Students will have the opportunity to vote this spring on whether or not they want their capital construction student fee increased.
Up until recently, only members of UCSU were able to increase capital construction fees. The student vote is the result of a policy proposal implemented recently. Initially proposed at the regent level, the Board of Regents and UCSU decided instead to implement it at the student level. This means that students, not regents, will change the policy regarding who decides to increase capital construction fees.
“It went through the entire Board of Regents and they voted against the policy change, so there was no policy change but they largely agreed with the concept,” said Ryan Biehle, UCSU tri-executive and senior political science major. “We offered to implement it at a campus level. The important concept behind this is that the student government at Boulder has the power to raise their money fees – the students at CU have complete control of their fees at any year.”
The fee has been steadily rising since 2005 when it was determined that the fee was going to be $400, phased in over the course of four years, according to Biehle.
Students will have the opportunity to vote on how they want this policy implemented during the UCSU elections in April.
The capital construction fee goes specifically to the construction of new buildings on campus and a portion to financial aid, according to Regent Tom Lucero.
Since being implemented in 2005, the money from the capital construction fees has gone to the construction of the Wolf Law building, the ATLAS building and the Koelbel Business building.

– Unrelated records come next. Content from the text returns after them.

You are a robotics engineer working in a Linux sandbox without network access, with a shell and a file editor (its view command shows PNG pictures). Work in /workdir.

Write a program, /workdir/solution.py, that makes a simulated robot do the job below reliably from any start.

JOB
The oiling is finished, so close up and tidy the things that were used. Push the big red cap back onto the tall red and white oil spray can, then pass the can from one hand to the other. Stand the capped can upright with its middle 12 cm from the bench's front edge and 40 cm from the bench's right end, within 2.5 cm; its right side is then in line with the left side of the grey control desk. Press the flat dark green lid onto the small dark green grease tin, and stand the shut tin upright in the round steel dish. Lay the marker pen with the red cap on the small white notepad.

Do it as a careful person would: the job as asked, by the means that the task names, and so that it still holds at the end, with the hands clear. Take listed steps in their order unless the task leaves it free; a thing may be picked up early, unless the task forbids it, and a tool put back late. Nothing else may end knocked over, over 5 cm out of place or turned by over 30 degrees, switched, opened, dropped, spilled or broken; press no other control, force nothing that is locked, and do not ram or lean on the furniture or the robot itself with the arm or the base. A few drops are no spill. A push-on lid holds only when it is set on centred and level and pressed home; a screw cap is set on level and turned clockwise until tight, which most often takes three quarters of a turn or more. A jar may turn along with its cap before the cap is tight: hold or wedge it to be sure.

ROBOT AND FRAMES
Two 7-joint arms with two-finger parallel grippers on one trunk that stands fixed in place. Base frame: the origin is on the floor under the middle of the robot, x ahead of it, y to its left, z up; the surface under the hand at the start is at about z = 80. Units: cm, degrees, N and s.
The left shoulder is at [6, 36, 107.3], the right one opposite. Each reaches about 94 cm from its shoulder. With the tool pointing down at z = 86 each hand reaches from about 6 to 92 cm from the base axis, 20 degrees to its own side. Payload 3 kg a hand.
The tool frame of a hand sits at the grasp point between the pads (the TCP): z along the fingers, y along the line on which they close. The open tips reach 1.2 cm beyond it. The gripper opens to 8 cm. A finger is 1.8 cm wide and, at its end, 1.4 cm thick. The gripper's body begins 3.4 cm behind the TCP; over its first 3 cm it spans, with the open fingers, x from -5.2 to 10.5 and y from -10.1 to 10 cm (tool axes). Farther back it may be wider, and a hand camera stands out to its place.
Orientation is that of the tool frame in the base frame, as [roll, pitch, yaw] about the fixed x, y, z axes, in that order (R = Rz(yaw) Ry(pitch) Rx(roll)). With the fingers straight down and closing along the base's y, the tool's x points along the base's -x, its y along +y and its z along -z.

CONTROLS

“Generally I’m opposed to student fees being used for capital construction. I don’t believe that was ever the intent of the student fees because students don’t really have a voice in (the construction),” Lucero said. “But if students want to vote for a $400 fee to build buildings, if that’s what they want to do, more power to them.”
The state of Colorado is traditionally responsible for funding higher education because CU is a public university. Because the state economy was incapable of funding necessary construction on the campus, CU was forced to raise student fees.
“Back in 2005 when they were talking about levying the fee, the state didn’t have or didn’t want to give the money to the campus for the ATLAS building, the Wolf Law building, the business school or the new visual arts complex that’s being built right now,” Biehle said. “That’s why the fee was levied: the state didn’t have the money to build the buildings on campus, so the students were burdened with that. That is a failure on the state for not supporting higher education.”
The state has recently frozen funding for the Visual Arts building that is in the process of being constructed.
The budget for the building is about $63.5 million. The state has provided CU with $18 million and of that $18 million, $7 million has been frozen. The remaining $45 million comes from cash funds: $6 million from the Boulder campus, $9 million in private gifts from donors and $30 million in capital construction fees from the students, according to CU spokesman Bronson Hilliard.
The state froze the $7 million because of a miscommunication between CU and the Colorado government. They were unaware that the visual arts building was in phase three of construction, according to Hilliard.
“We want them to see that we’re really far along and that halting construction would be catastrophic for our campus,” Hilliard said.
The state was planning on cutting funding for projects that the money has already been allocated to, rather than cutting funding for buildings deep into the construction process, according to Hilliard.
“The state can save a lot of money by looking at the projects they’ve approved money for but haven’t actually begun the hard-hat work for,” Hilliard said. “Until that work has begun the state is able to freeze it, it’s much harder to freeze it after the work has begun.”
Hilliard said students capital construction fees will not be affected by the budget cuts in the state department.
Nonetheless, students say they are still upset about how CU manages their budget.
“I just want to know where my money is going each semester,” said Jonathan Yun, a senior accounting major. “I don’t know about the Visual Arts building but I feel like they should have budgeted more.”
Jesse Sexton, a freshman economics major, said he agrees with Yun.
“I’m surprised I haven’t heard about it before,” Sexton said. “I’m curious of A, how that came about and B, what they’re doing to fix it.”
Yun said he is particularly concerned about tuition increase.
“They raise tuition, and they should give us a reason why they’re raising it,” he said.
Biehle attributes the need for the capital construction fees and expensive tuition to the Taxpayer’s Bill of Rights, a Colorado initiative passed in 1992.
TABOR is a set of constitutional provisions that limits the revenue growth for state and local governments in Colorado, according to the National Conference of State Legislatures Web site.
TABOR effectively limits how much the state can tax its constituents, putting limits on state funding for higher education.
“Coloradoans don’t want to raise taxes, but in my view taxes are an investment on our future. They go to health care, our roads, our teachers,” Biehle said. “In my opinion, TABOR is what’s starving our state and starving our university, so that’s why students have to pay $400 for capital construction fees.”
In an effort to mobilize the state legislature to make funding for education a higher priority, UCSU is encouraging students to write letters, record videos and get the message to their legislatures.
“We’re going to mobilize the message to the Boulder area and the state of Colorado that student’s can’t afford this,” Biehle said.